I thought so! As I grew up, I gravitated towards STEM fields. I was fortunate to go to a public high school that had a pretty good tech department. As soon as I started taking pre-engineering classes, I knew that’s what I wanted to do.
I went to Virginia Tech, a very good engineering school here in the US, and graduated with a degree in Ocean Engineering. After I graduated, I started my career as a Naval Architect designing ships for the US Navy and the Coast Guard. Then a good friend of mine had this idea that the e-reader was going to change the book industry in much the same way that the iPod had changed the music industry… And this was pre-Kindle!
Interesting. And that took you away from ship design?
Yes. He and I co-founded a business called M-Edge Accessories. We started making innovative accessories to enhance the e-reading experience and the business was an incredible success story. The company grew to around $40m in annual revenue and 90 employees. At one point we ranked at number 91 on Inc Magazine’s Fastest Growing Companies list. We sold that business in 2014.
Let’s talk about Goodtimer – an interactive educational toy that promotes healthy habits. Where did the idea for the toy come from?
Well, my wife and I had two young children. Our kids are smart, healthy and neurotypical but we had many of the normal parenting challenges. Getting the kids to eat their vegetables… Staying in bed after lights out… Sibling rivalry was a big challenge for us. We read a lot of great parenting books – some of which contradict each other – but when I was looking at the market, I found toys to help kids sleep and learn their ABCs… But I was surprised that there were very few products that helped parents promote good choices?
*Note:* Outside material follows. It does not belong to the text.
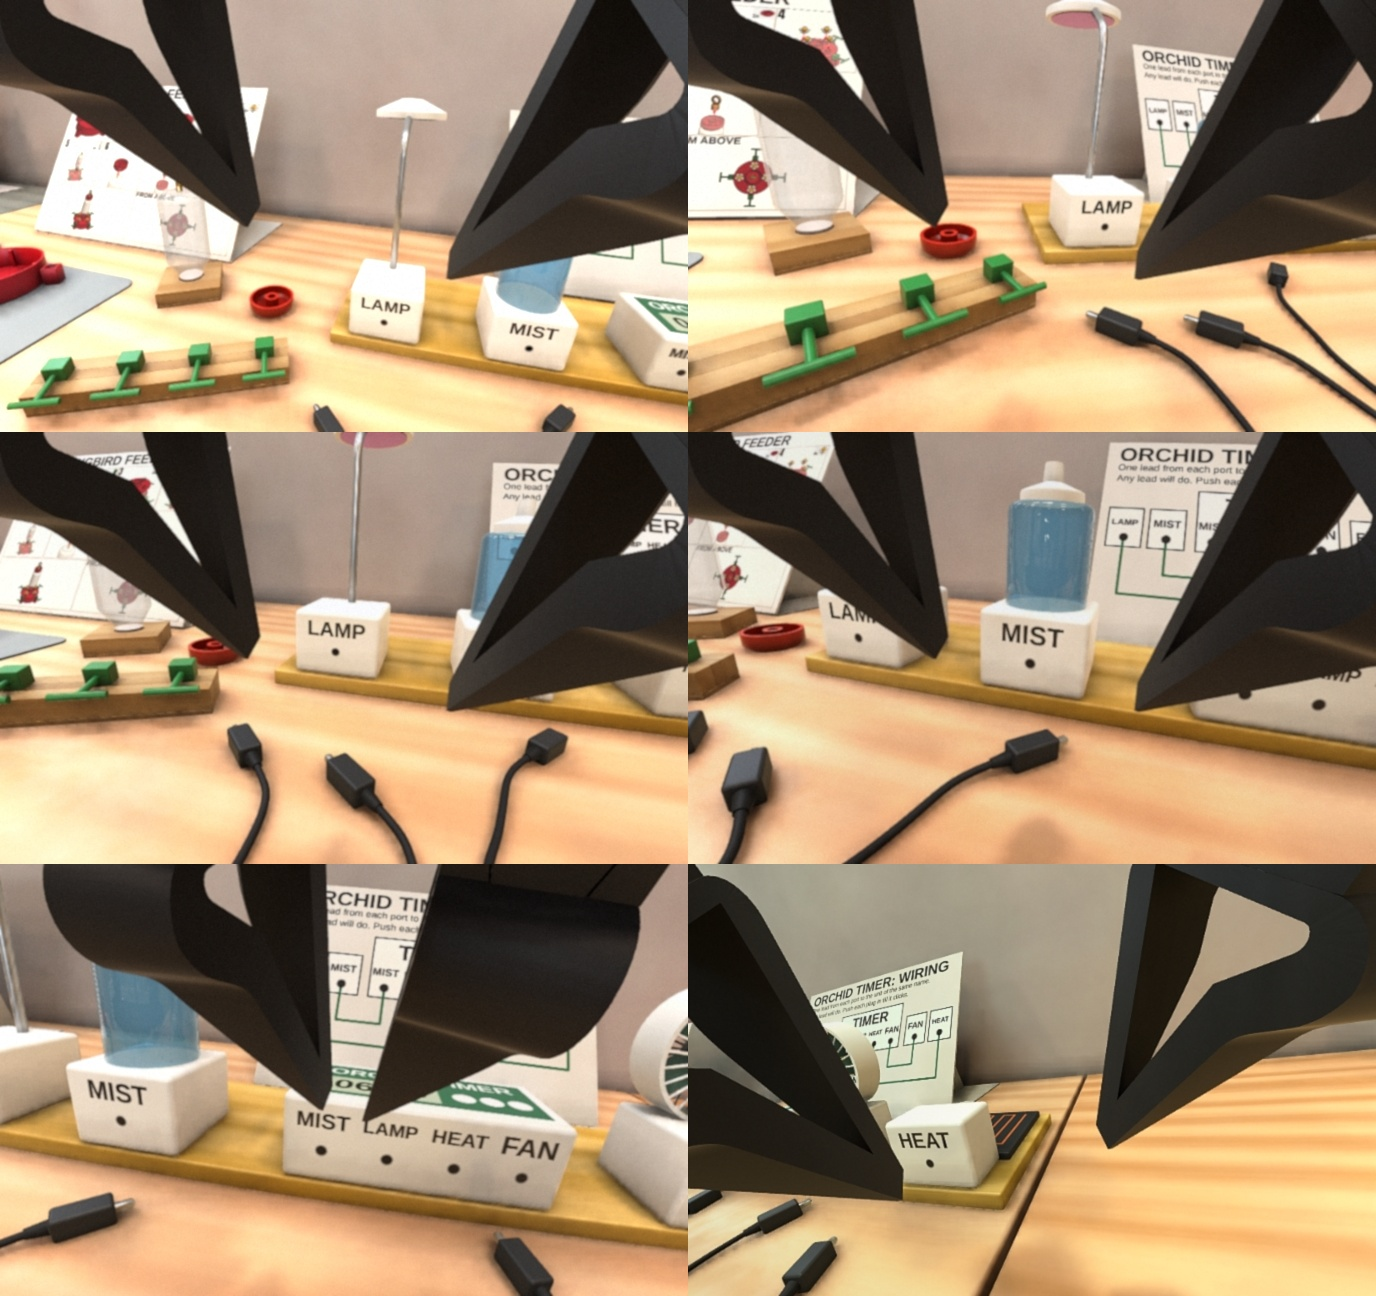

We had tried time outs but we didn’t like constantly feeling like the ‘bad guys’, so we thought about a game where kids earned Good Time for making good choices. That when came up with the idea for Goodtimer.
For anyone who hasn’t seen Goodtimer in action, how does it actually work?
We often describe Goodtimer as a behaviour chart reimagined for modern families. Behavioural psychologists and parenting experts have done research for decades, and there’s tonnes of research that shows positive reinforcement is the best approach to long term behaviour improvement. The carrot is more effective than the stick.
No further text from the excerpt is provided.